Learn how to combine literacy into your science classes

It was the spring before state testing, and my fifth graders had learned how communities use scientific ideas to protect the earth’s resources. Students had to write an informational article to explain their research and findings. I had Spanish speaking students who had just moved to our community and were learning English. We worked with our two languages ​​to find information and package it into a Fifth Grade Briefing Response. Throughout our unit we have used practical academic materials, language frames, partner discussions, partner reading and explicit vocabulary instruction to support their English acquisition. Although frustrated at times, these two students were motivated to continue because you helped them access the science content.

What I have seen first hand as a teacher has also had an impact on formal research. A recent study from Texas A&M University tracked the science performance of a cohort of fifth-grade students over five years and found the same results. The Literacy-Infused Science Using Technology Opportunities project, also known as Project LISTO, aimed to improve student performance in science and literacy by working with teachers and administrators to build classroom capacity. Teachers used explicit vocabulary instruction, strategic partner reading, and a standards-based science curriculum. Students and their families even had the opportunity to connect with university science students to talk about related careers in science.

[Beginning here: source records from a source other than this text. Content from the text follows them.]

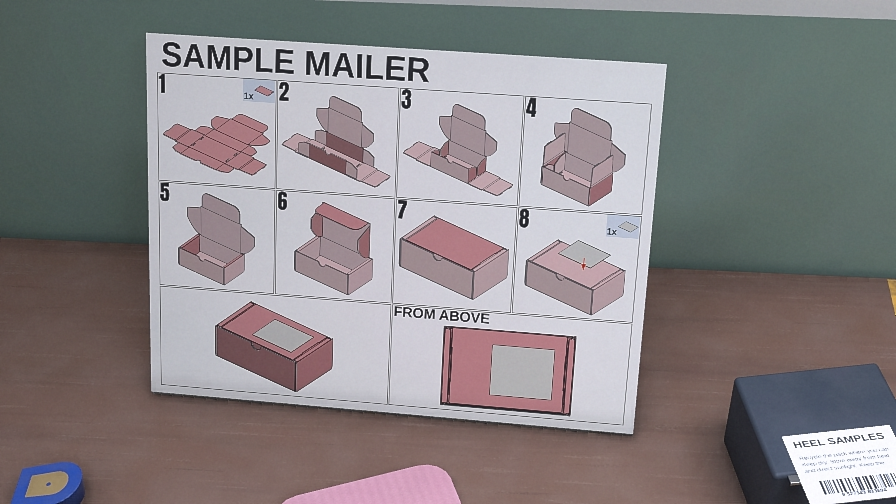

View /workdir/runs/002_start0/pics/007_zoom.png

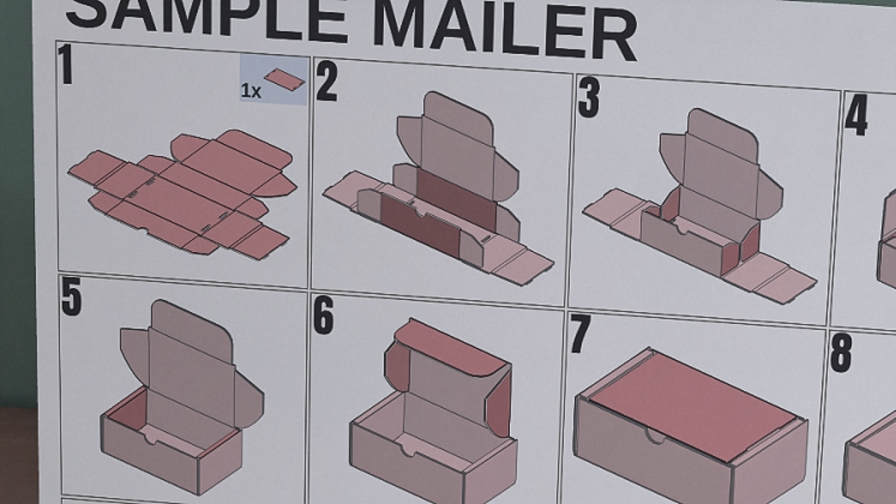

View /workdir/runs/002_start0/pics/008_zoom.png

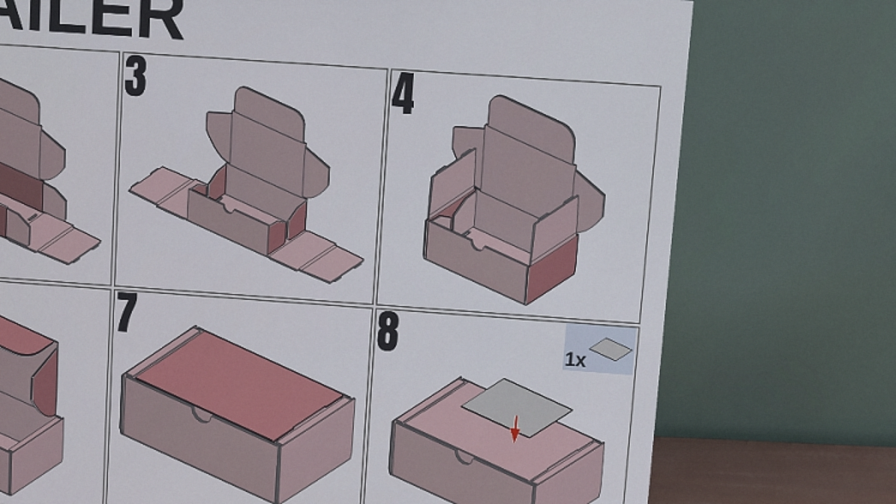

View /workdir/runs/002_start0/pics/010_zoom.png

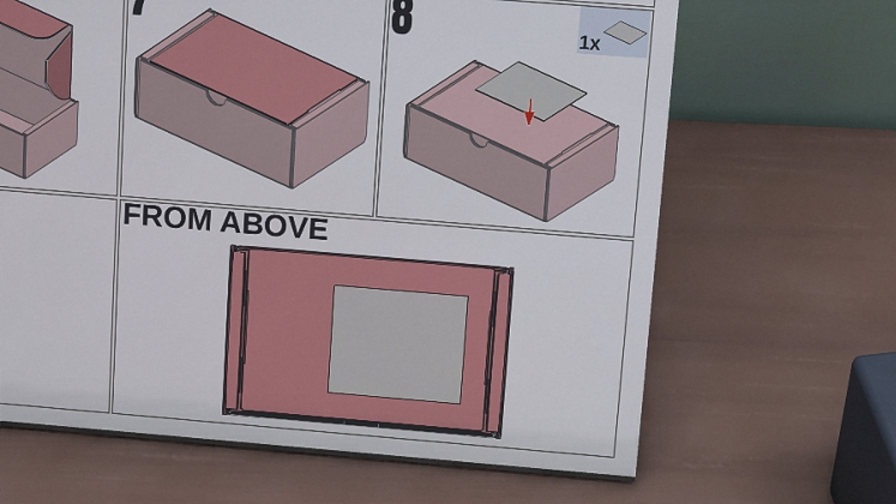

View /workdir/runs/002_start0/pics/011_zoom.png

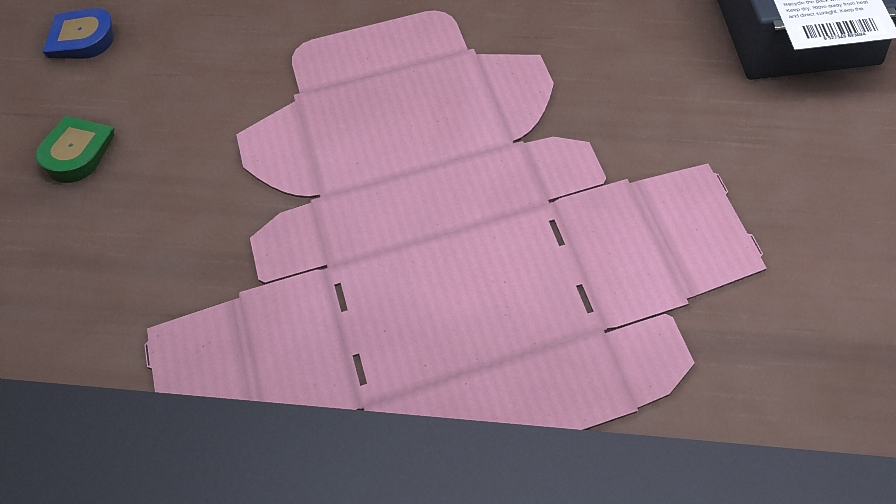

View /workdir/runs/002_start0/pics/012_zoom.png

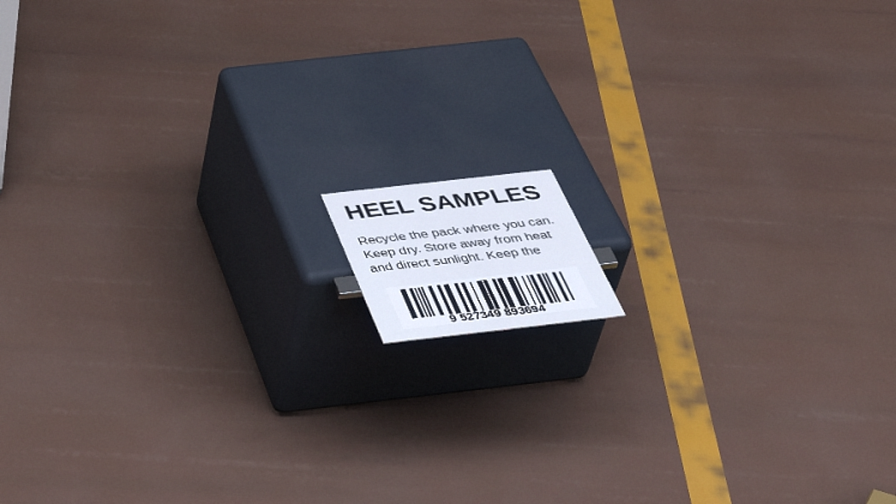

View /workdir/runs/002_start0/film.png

The children have already been taught reading strategies. But to connect it to a scientific concept, it kind of made them make that connection, oh it’s not just my reading class. It also feeds into my science. So I think it helped kids to be more versatile.” – Laura Cerda, sixth grade teacher, on the LISTO project

Their results proved that adding literacy to science classes boosts students’ academic achievement in both reading and science. Here are some of the emerging themes from the study:

  • Adding reading and writing strategies to science classes increases student engagement.
  • Academic and science vocabulary knowledge increases when you add literacy to science classes.
  • Students feel more confident reading science.

So how can you incorporate literacy into your science classes? Check out these recommendations based on the results of the LISTO study.

Use reading strategies.

An effective yet simple way to incorporate literacy into your science class is to use pre-reading, during-reading, and post-reading strategies during the lesson. One reading strategy you can use with students is to emphasize the textual characteristics of a reading passage. You can tell the students what they will notice about the passage, e.g. B. boldfaced terms or bulleted statements. This is an opportunity to let your students know that when they see these text elements, they should highlight them for reference because they are important terms.

Support student thinking through the use of language frames.

Cause and effect, compare and contrast, and make assertions—these academic vocabulary terms are used throughout science education. Expressions such as “cause and effect” and “compare and contrast” are also known as language frames and help students to teach their scientific thinking. Giving students a chance to practice using these expressions in science is another way to add literacy skills to your science lessons.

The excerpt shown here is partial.